As a leading scholar in the field of Chinese legal history, in the past two decades Philip C.C. Huang has produced a series of scholarly works that cover a wide range of topics, from the Qing legal code to the contemporary Chinese legal system. His current book, drawing mainly from his previous works, is both a further effort at constructing a theoretical approach to the study of legal history and a search for a better understanding of the unique characteristics of Chinese modernity.

In the preface and the introduction, the author first gives an overall review of the field of Chinese legal history while presenting his theoretical approach. According to Huang, the traditional legal system of China "suffered three devastating blows in the past century" (p. xii). The first occurred during the late Qing and early Republican period, when the Chinese legal tradition was replaced by imported Western laws in order to gain sovereignty for Chinese modern nation-state. The second blow struck during the Communist revolutionary period (1940s to 1970s), when the revolutionary legal system rejected both traditional law and the Western law adopted by the Guomindang legislature. The third and final blow took place after the late 1970s, with the beginning of the reform period. It was at this time that the Chinese legislative authorities rebuffed both traditional law and Maoist legal practices, beginning a wholesale importation of Western law.

According to Huang, the contemporary Chinese legal system has inherited three traditions: the legal tradition of the imperial past, Communist revolutionary practices, and legal ideas imported from the West in the last hundred years, when China came to face the power of Western modernity. However, Huang argues, studies of legal history in contemporary China often fail to recognize the historical consistency in which the endogenous practices and imported systems are entangled and interact. Moreover, contemporary legal scholars prioritize Western theories over Chinese legal pragmatism, ignoring that the legal formalism adopted from the West often creates more problems than it solves. Based on this diagnosis, the author proposes that we adopt a "history-of-practice" approach to researching Chinese legal history. His method intends to "spotlight the historicity of the humanistic and social spheres of life" and how practice interacts over time "with theory, representation, and institutions" (p. 2). The author also declares that "history-of-practice" is neither a purely empiricist method nor a purely retrospective approach; rather, he seeks to develop theoretical concepts that are appropriate to Chinese realities while "accompanied by prospective (i.e., forward-looking) moral visions" (p. 2).

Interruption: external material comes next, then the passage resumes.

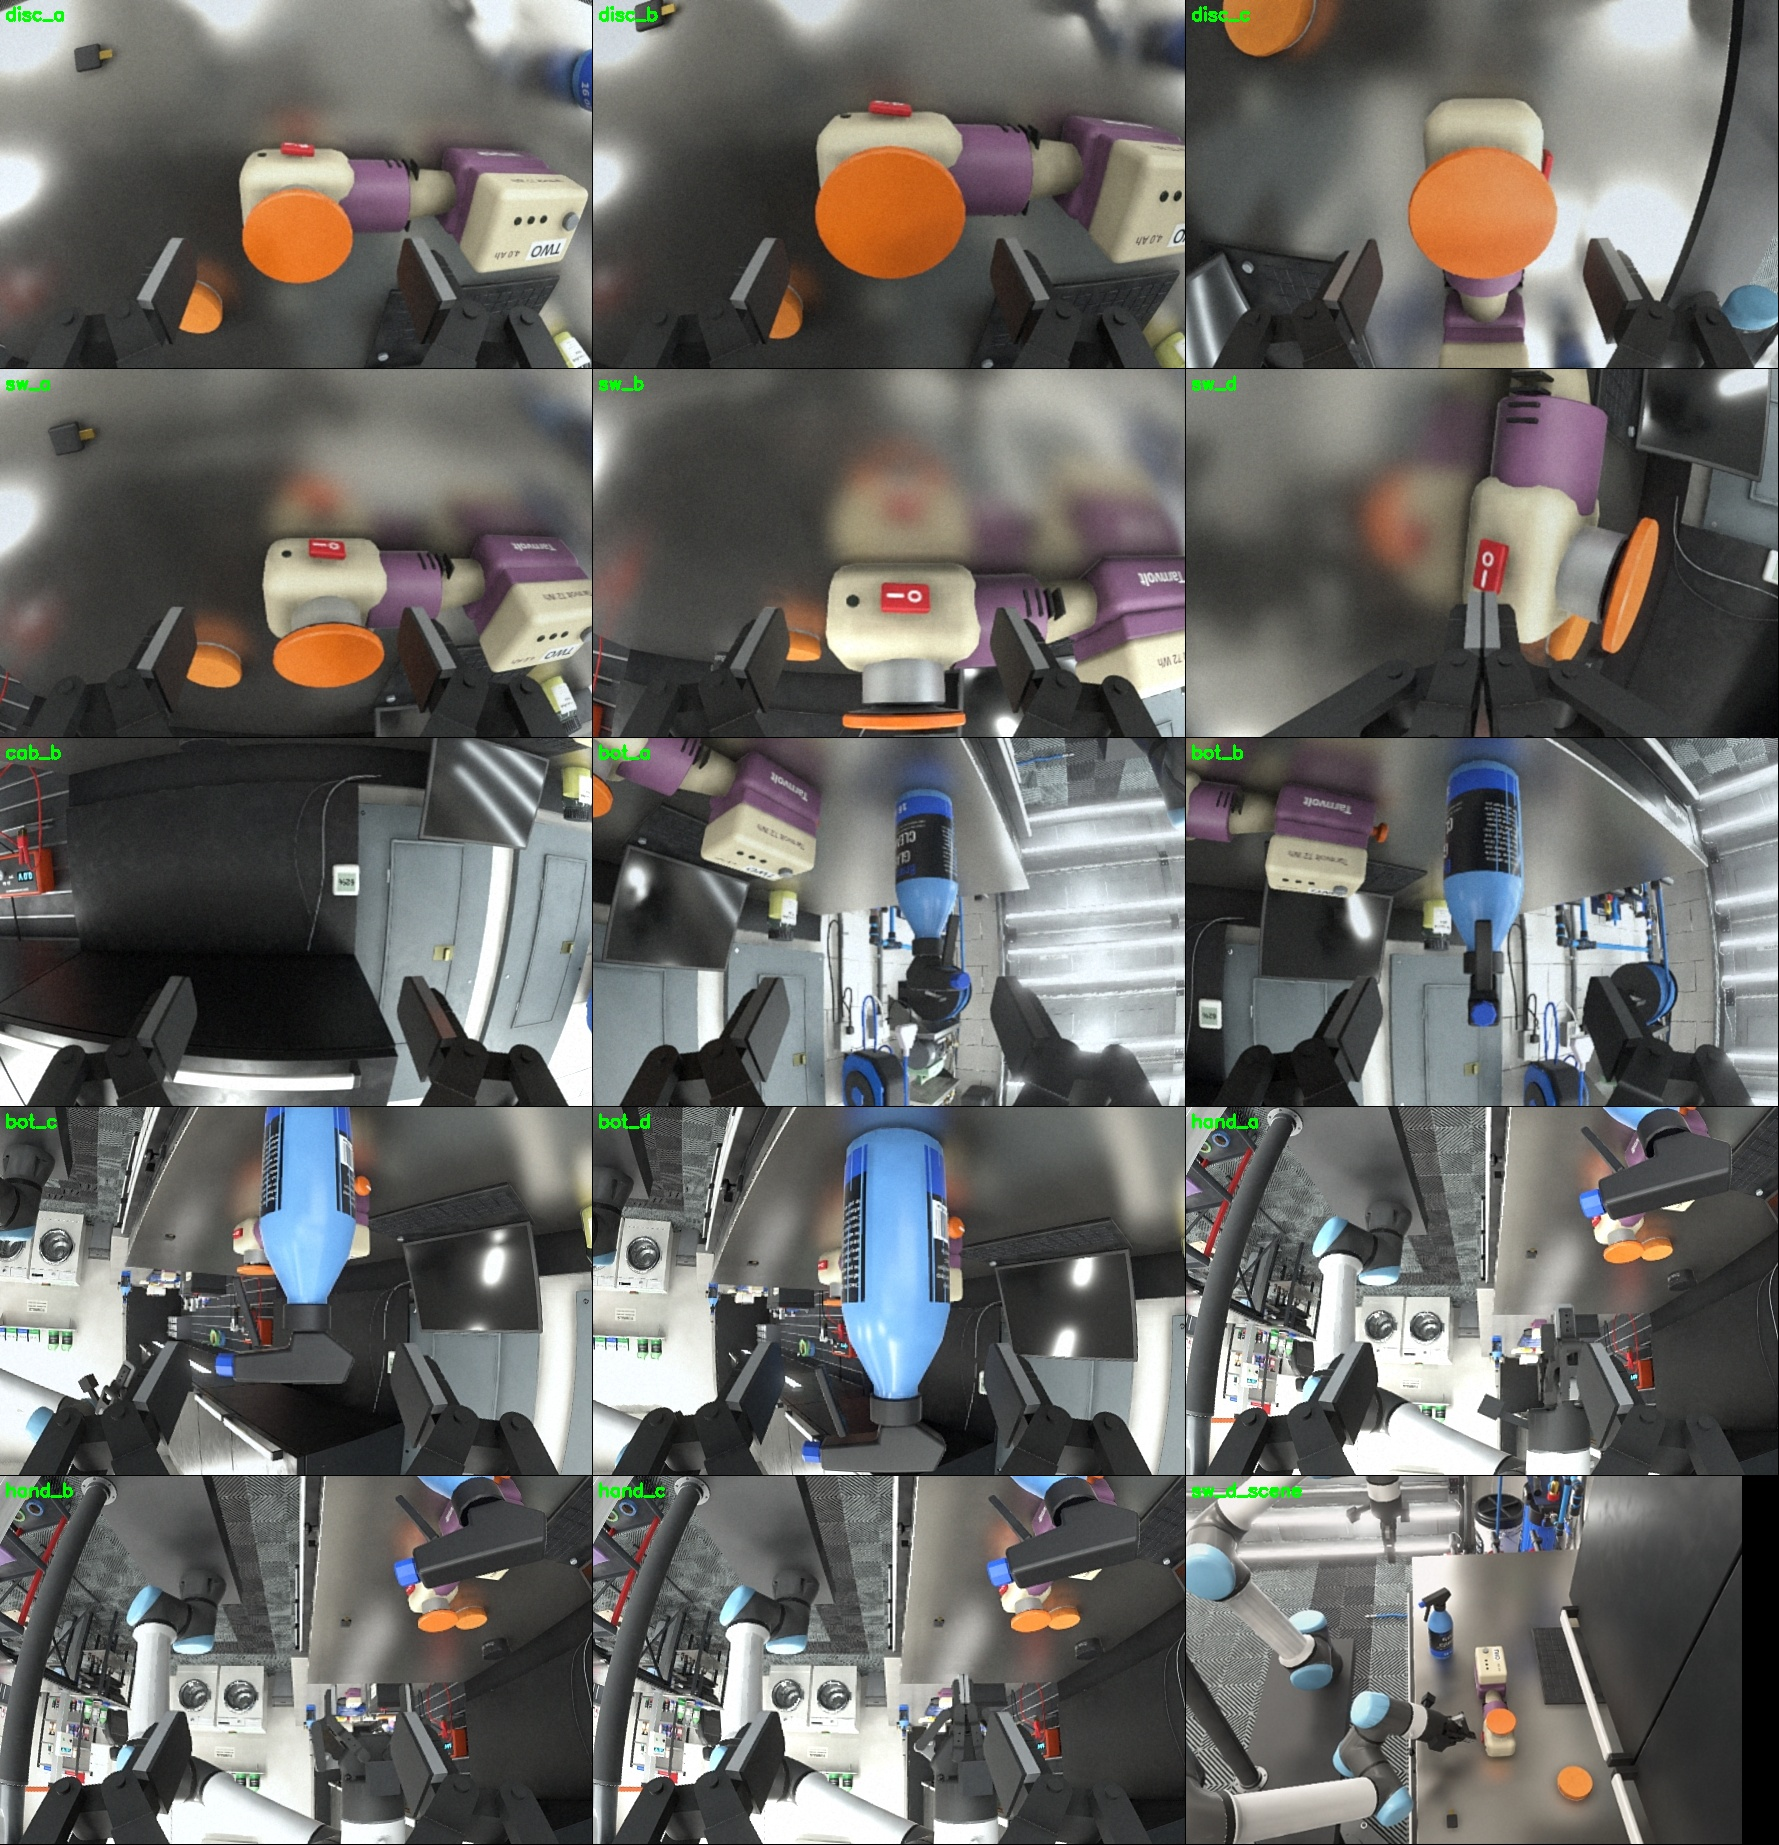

In Chapters 2 to 4, Huang demonstrates his theoretical perspective and his research method by presenting the work he has developed over the past two decades, mainly his study on how the mediation method was used in various civil disputes and to what extent the state has been involved in mediation and community affairs from the Qing period to the reform era of the 1980s and 1990s. Huang argues that during the Qing period the state adopted a centralized minimalism in civil disputes, viewing them as "minor matters" (xi shi) and leaving them to be solved locally through community mediation. Only when community mediation encountered a deadlock did the Qing state exert its semiofficial influence on community affairs in the "third realm"—a notion Huang introduced in early 1993 when he sought to highlight the impossibility of applying Habermas's theory of the "public sphere" and "civil society" to the interpretation of Chinese history. However, during the Mao era (1949 to 1976), the state power represented by local courts formalized mediation by making it a part of the legal process of civil disputes. Thus, it was this practice over time that made mediation, as a revolutionary legacy, an indispensable part of the contemporary legal system. In Chapter 5, Huang makes an insightful criticism of contemporary legal reform by pointing out that as a result of directly implanting Western law, the reform of evidence procedure that shifted responsibility...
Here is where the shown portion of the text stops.